Ayant prononcé cette longue tirade d’un ton solennel, sir Richardson demeura immobile, son chapeau à la main, fixé au sol dans une attitude rigide et les regards rivés sur la jeune fille.
Diane fit attendre un instant sa réponse.
Elle pensait :
« C’est le vingtième. Encore un ! »
Puis, elle revit le long regard douloureux de celui qui l’aimait.
Elle se tourna lentement du côté de l’Américain et répondit avec effort :
— Je suis étonnée, sir Reginald, que ma mère ne vous ait pas fait part d’un projet de mariage qui a été ébauché par elle-même et par mon tuteur avec… un ami d’enfance, le propre neveu du général d’Antivy.

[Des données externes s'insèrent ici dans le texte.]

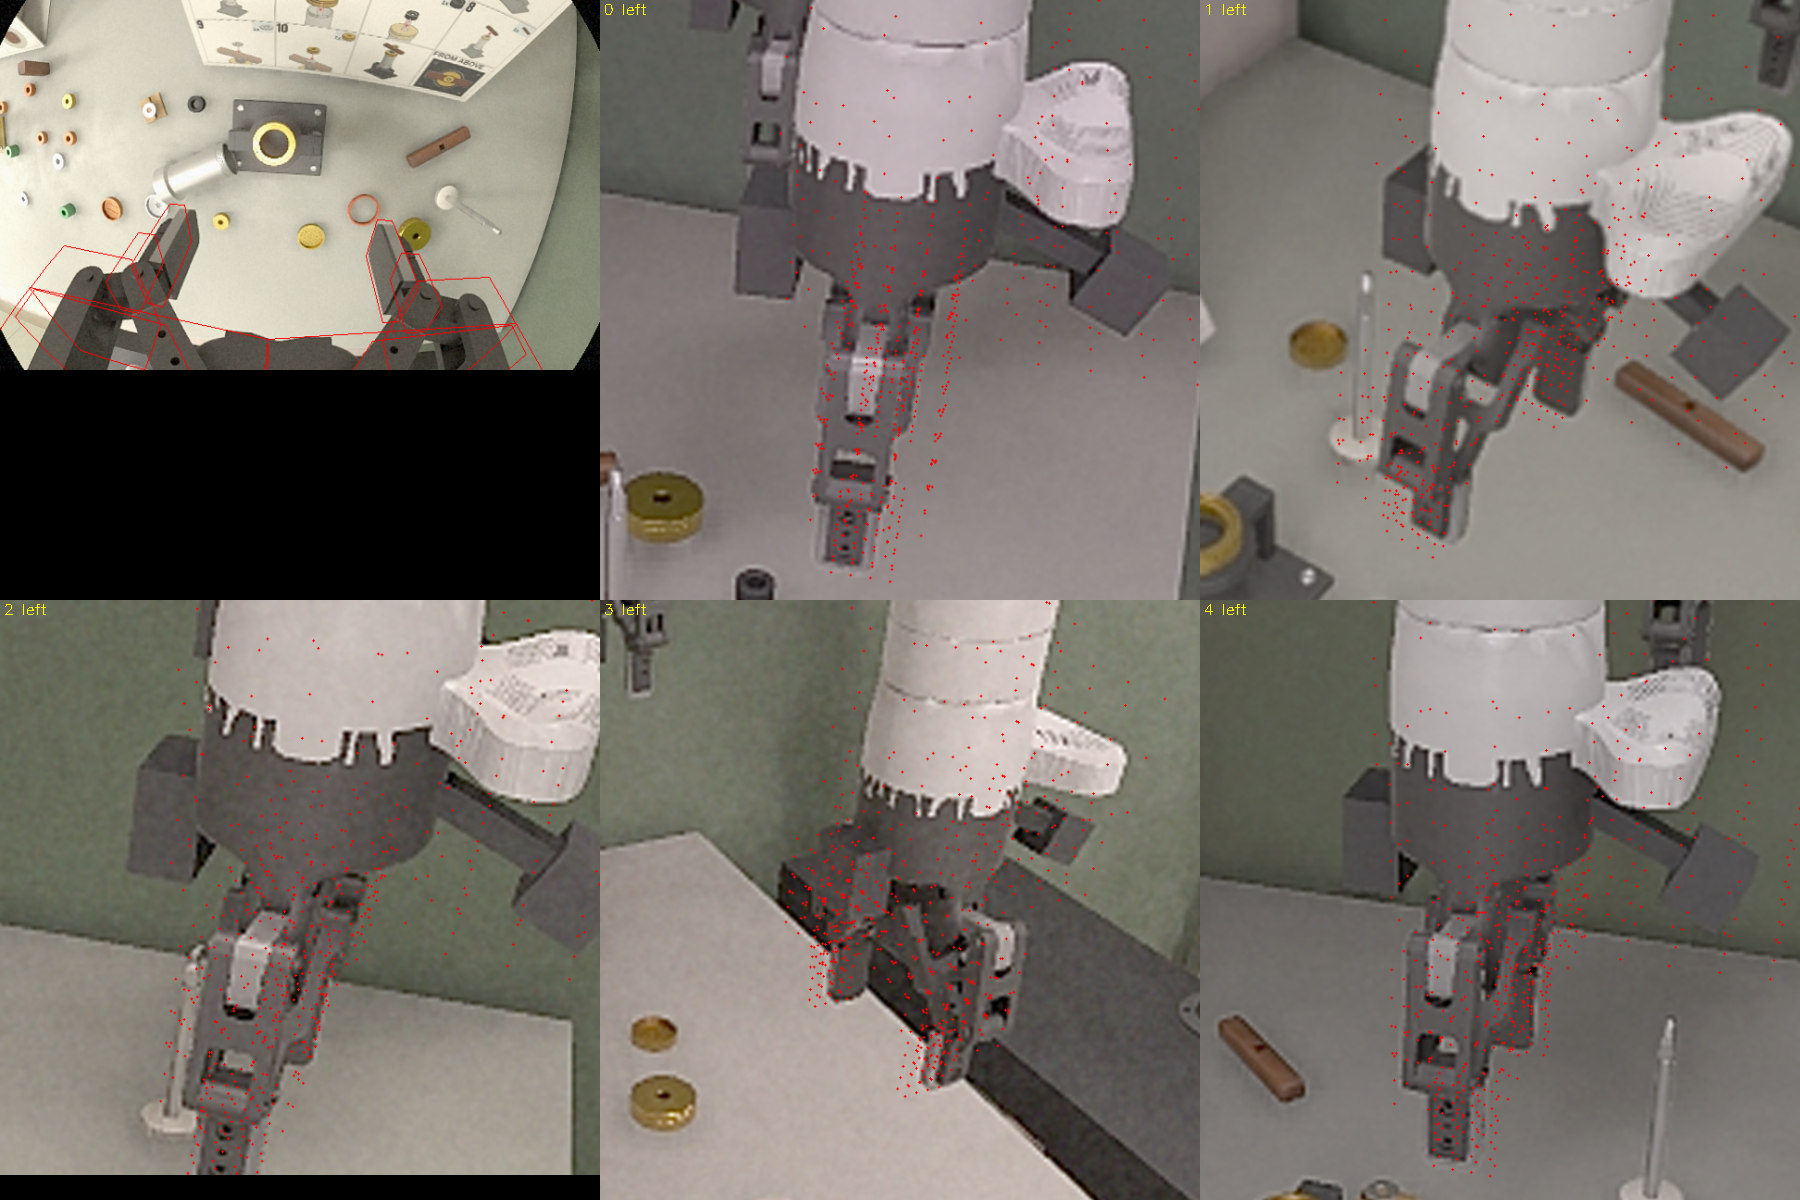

— Well, miss Diana, si vous n’aimez pas l’ami d’enfance et si le projet est seulement ébauché, je pense vous pouvez rompre ? Joe Richardson est un beau garçon, vous savez, un mètre quatre-vingt-deux de hauteur, solide santé, le cœur à la bonne place et, enfin, bonne fortune, c’est mon unique héritier. Joe vous aimera et vous serez une heureuse femme.
Diane eut un léger sourire.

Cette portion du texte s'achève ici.